The full-length version of the movie opens with this same scene, but rather than proceed with the rest of the modern morality play immediately thereafter, the ingenious director came up with a brilliant cinematic device which only heightens the already palpable tension. He freezes the action after this point of departure (and again periodically throughout the picture) for revealing man-in-the-street interviews featuring fan reaction to the commercial, comments culled from footage he shot while crisscrossing the country with a hand-held camera.

So, essentially half of what we see onscreen is an intriguing documentary of everyday folks from all walks of life, both male and female, weighing-in on the battle-of-the-sexes. And these remarks, ranging from the profane to the profound and from the silly to the sobering, prove to be every bit as telling as the fictional front story.

For instance, a young woman quick to question whether there are any good black men out there refers to the married guy she dated for two years as “typical “and an “effed-up, trifling-ass Negro.” Yet, when asked why she even entered such an ill-fated, illicit liaison in the first place, her only answer is that she “fell in love,” leaving the audience to conclude that she’s just as much to blame for her lot in life as all the black men she’s just dissed.

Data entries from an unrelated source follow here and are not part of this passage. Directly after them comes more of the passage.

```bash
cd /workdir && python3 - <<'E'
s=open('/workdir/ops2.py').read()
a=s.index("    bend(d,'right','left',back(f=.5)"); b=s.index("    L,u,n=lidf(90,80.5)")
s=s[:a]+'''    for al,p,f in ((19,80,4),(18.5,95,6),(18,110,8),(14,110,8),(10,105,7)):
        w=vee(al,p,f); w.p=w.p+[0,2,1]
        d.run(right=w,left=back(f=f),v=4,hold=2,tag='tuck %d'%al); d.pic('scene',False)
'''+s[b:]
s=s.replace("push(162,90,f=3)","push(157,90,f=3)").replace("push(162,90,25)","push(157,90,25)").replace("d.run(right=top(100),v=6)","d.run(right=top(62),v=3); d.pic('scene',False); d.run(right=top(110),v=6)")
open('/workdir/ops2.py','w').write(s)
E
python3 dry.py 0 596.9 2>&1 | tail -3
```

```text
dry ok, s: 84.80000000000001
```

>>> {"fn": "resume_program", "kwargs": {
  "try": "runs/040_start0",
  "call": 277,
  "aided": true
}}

To Tim Alexander’s credit, he does also include conversations with some African-American females who don’t absolutely go berserk when questioned about the behavior of brothers, like the one who forcefully makes the case that, “Not every black woman walking the face of this Earth is angry. There are plenty of sweet, sugary, syrupy sisters that I know that brothers don’t want.”

Overall, the movie does come down rather hard on sisters, even though it doesn’t let brothers off the hook entirely. Cleverly-edited to keep the audience on the edge of its seat, the movie flits back and forth between this sort of frank dialogue and the riveting tug-of-war between James and Tanya. With both the factual and fictional parts of the picture equally absorbing, expect to emerge from theater emotionally drained yet inspired to discuss the degree of dysfunction permeating African-American relationships among your friends and family.

Tim Alexander is quick to say that “Diary of a Tired Black Man is not a movie, It’s a message.” Well, I’d say it’s both, and if his aim with this message movie is to kickstart an overdue dialogue for change, I’d say congrats for more than meeting that challenge.

Excellent (4 stars) Highest Rating

Running time: 108 minutes
Studio: Magnolia Pictures


The Good - Email Comment

From a Woman - London, England

I was totally blown away by this film. The whole set up of the public reactions vs. the shorts - it was brilliant!

It just left me thinking so much more about how myself as a Black woman interacts with not only my fellow Black women but also relationships with Black men.

Is this going to be screened in the UK any time soon? There is a Black Filmmakers club that reviews films once a month at the ICA in London and this film would be perfect.

Again - kudos on what I think may be another one of my favourite films.

The Good - Email Comment

From a Man - Los Angeles, CA

Great movie! I'm afraid to admit that the movie has actually shown me the lasting consequences of being a bad black man (which I was on my way to being). The testimonials from other "older" educated black men changed my mindset. Thank you!

The Good - Film Review - The Kansas City Star

‘Diary of a Tired Black Man’ is bound to raise some issues

Like pebbles dropped in still water, some movies create ripples that spread to cover the entire culture.

“Diary of a Tired Black Man” is one of those ripple-makers. Except it’s more like a hand grenade tossed in a toilet.

Tim Alexander’s super low-budget film, fresh to DVD this week, is nothing less than a messy, sincere and occasionally savage dissection of male/female relationships, particularly as experienced by African-Americans.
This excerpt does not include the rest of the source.